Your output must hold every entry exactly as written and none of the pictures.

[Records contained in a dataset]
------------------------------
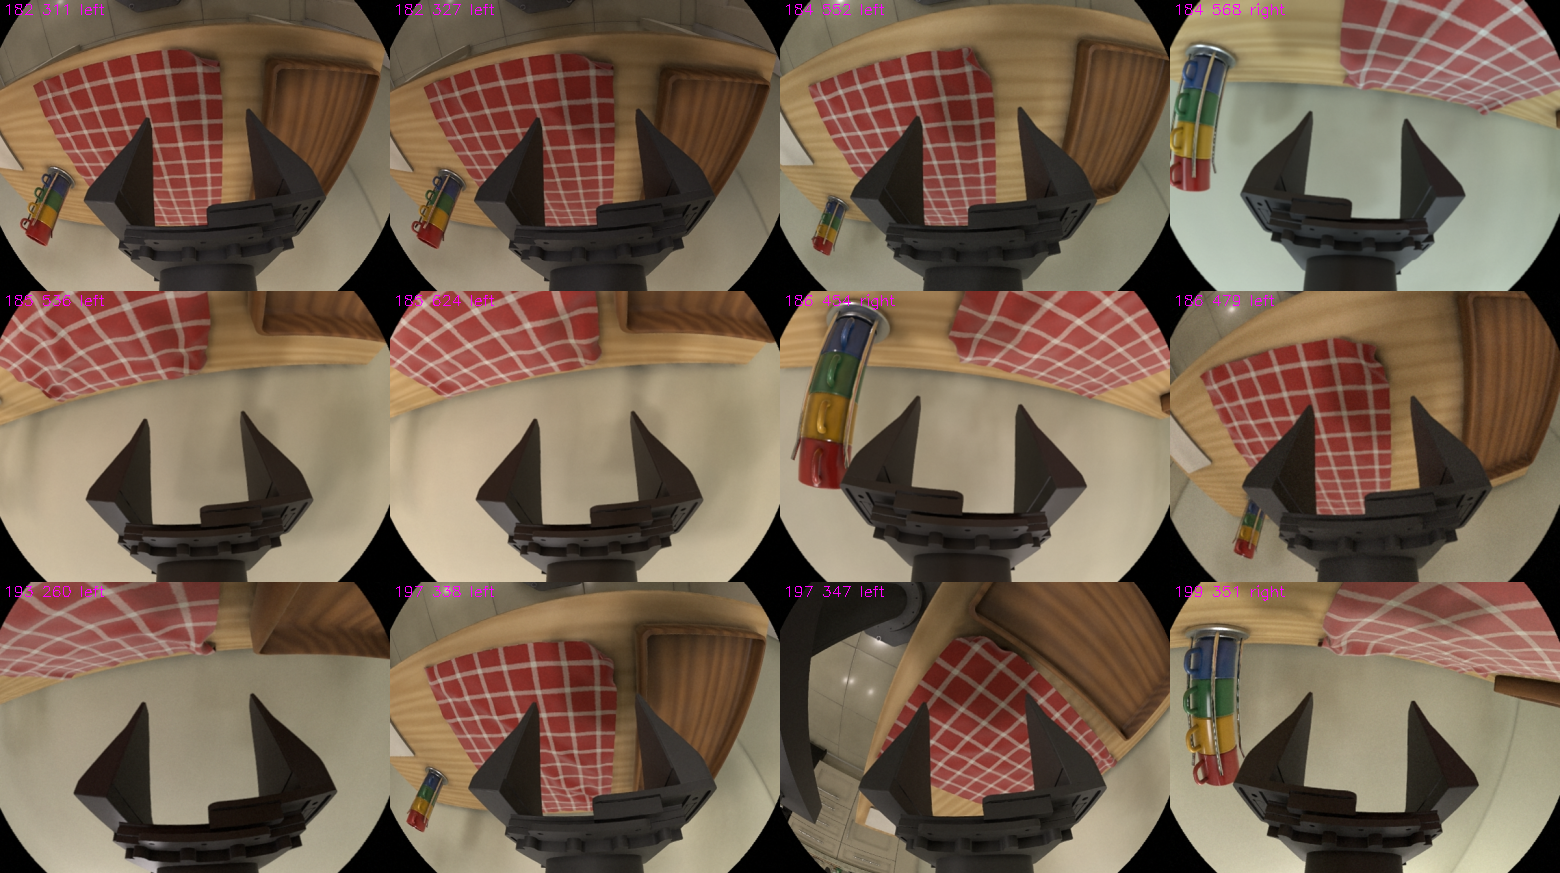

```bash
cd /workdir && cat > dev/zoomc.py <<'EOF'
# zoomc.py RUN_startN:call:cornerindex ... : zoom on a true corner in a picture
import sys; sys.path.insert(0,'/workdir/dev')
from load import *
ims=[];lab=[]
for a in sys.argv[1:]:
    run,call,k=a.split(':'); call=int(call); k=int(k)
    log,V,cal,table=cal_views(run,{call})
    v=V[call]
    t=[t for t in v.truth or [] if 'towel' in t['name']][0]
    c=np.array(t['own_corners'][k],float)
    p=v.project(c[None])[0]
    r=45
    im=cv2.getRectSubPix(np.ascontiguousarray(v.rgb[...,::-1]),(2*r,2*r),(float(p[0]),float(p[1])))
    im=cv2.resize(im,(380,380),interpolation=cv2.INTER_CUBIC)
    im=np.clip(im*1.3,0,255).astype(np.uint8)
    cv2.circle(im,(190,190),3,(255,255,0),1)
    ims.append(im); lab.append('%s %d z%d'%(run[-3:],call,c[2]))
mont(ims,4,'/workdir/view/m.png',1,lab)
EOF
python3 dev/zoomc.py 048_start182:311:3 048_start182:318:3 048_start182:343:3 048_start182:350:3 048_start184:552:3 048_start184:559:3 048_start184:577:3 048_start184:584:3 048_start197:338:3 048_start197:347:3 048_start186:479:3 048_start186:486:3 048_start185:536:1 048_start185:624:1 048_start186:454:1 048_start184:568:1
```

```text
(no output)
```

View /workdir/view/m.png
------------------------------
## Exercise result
```bash
cd /workdir && cat > dev/zoomc.py <<'EOF'
# zoomc.py RUN_startN:call:cornerindex ... : zoom on a true corner in a picture
import sys; sys.path.insert(0,'/workdir/dev')
from load import *
ims=[];lab=[]
for a in sys.argv[1:]:
    run,call,k=a.split(':'); call=int(call); k=int(k)
    log,V,cal,table=cal_views(run,{call})
    v=V[call]
    t=[t for t in v.truth or [] if 'towel' in t['name']][0]
    c=np.array(t['own_corners'][k],float)
    p=v.project(c[None])[0]
    r=45
    im=cv2.getRectSubPix(np.ascontiguousarray(v.rgb[...,::-1]),(2*r,2*r),(float(p[0]),float(p[1])))
    im=cv2.resize(im,(380,380),interpolation=cv2.INTER_CUBIC)
    im=np.clip(im*1.3,0,255).astype(np.uint8)
    cv2.circle(im,(190,190),3,(255,255,0),1)
    ims.append(im); lab.append('%s %d z%d'%(run[-3:],call,c[2]))
mont(ims,4,'/workdir/view/m.png',1,lab)
EOF
python3 dev/zoomc.py 048_start182:311:3 048_start182:318:3 048_start182:343:3 048_start182:350:3 048_start184:552:3 048_start184:559:3 048_start184:577:3 048_start184:584:3 048_start197:338:3 048_start197:347:3 048_start186:479:3 048_start186:486:3 048_start185:536:1 048_start185:624:1 048_start186:454:1 048_start184:568:1
```

```text
(no output)
```

View /workdir/view/m.png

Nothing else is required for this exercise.